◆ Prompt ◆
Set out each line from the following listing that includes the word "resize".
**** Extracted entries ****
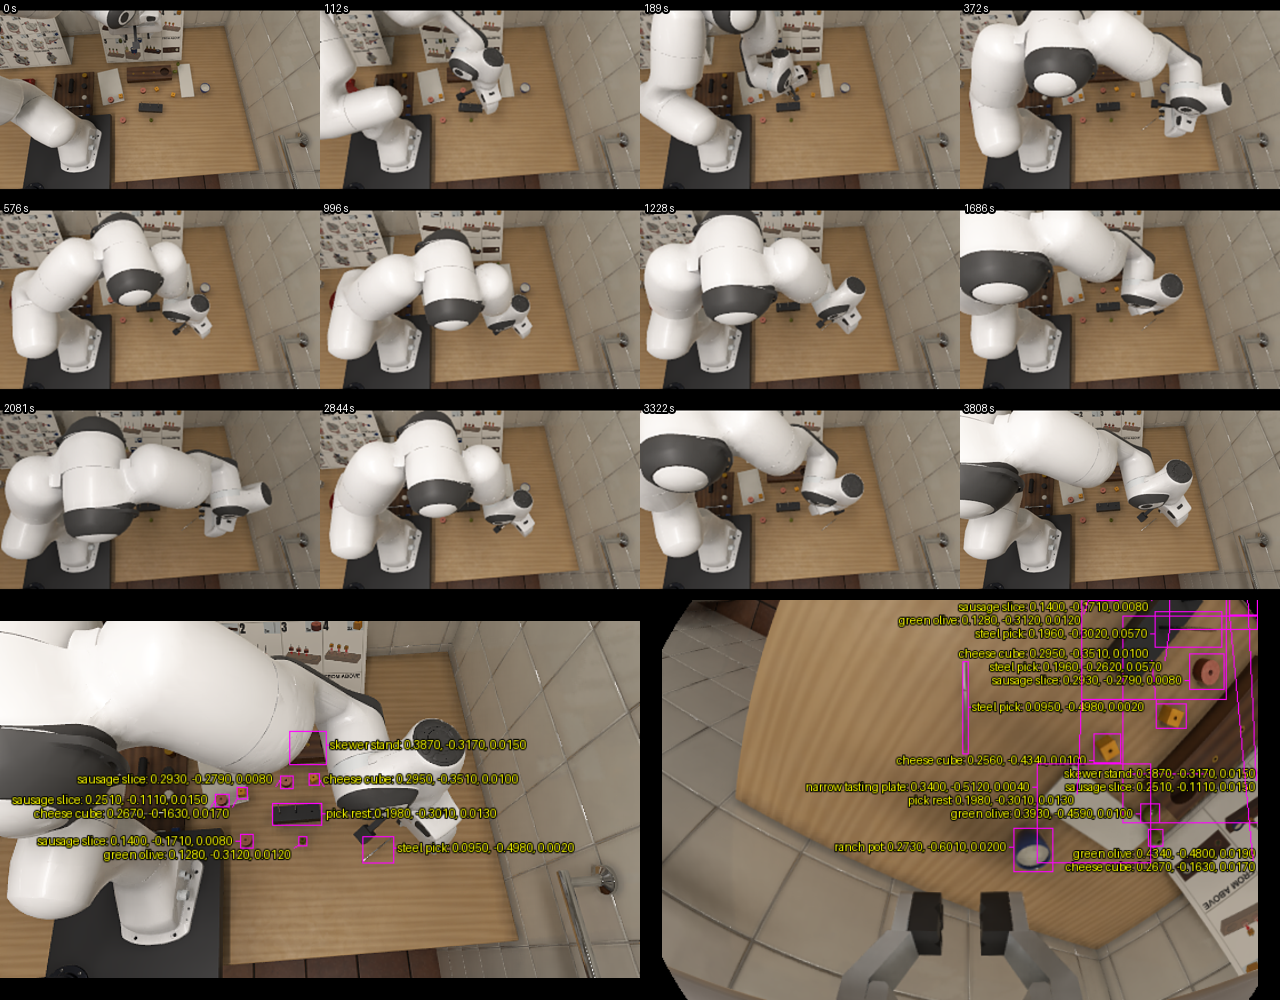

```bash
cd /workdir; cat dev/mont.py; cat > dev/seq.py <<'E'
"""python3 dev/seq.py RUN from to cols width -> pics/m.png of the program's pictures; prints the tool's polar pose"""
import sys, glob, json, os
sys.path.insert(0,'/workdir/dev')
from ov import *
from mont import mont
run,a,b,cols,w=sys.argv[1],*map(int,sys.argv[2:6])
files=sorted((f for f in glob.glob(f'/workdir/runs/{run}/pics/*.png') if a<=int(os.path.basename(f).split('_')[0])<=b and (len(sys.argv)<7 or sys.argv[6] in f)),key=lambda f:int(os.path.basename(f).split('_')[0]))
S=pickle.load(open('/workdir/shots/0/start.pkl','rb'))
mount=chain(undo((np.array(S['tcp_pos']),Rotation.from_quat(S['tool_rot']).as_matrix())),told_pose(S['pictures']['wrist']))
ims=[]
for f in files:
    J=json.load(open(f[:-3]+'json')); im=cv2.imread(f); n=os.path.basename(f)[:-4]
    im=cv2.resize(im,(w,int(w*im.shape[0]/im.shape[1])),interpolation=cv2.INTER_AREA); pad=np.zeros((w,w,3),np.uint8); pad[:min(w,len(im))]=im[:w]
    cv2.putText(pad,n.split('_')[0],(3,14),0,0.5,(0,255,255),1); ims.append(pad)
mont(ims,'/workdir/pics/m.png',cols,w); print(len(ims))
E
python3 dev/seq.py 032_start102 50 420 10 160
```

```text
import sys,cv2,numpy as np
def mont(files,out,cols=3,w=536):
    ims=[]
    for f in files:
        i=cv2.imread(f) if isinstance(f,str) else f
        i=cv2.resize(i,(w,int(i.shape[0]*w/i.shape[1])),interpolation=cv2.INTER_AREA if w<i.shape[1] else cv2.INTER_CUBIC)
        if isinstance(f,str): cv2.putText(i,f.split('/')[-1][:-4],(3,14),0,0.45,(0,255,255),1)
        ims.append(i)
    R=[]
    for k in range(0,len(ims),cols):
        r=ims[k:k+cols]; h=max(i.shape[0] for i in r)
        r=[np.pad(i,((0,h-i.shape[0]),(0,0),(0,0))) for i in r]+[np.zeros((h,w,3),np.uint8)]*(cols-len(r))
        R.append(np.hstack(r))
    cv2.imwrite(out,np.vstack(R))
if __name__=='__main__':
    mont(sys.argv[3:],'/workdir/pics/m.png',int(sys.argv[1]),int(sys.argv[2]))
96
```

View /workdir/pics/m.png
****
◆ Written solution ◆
    im=cv2.resize(im,(w,int(w*im.shape[0]/im.shape[1])),interpolation=cv2.INTER_AREA); pad=np.zeros((w,w,3),np.uint8); pad[:min(w,len(im))]=im[:w]
        i=cv2.resize(i,(w,int(i.shape[0]*w/i.shape[1])),interpolation=cv2.INTER_AREA if w<i.shape[1] else cv2.INTER_CUBIC)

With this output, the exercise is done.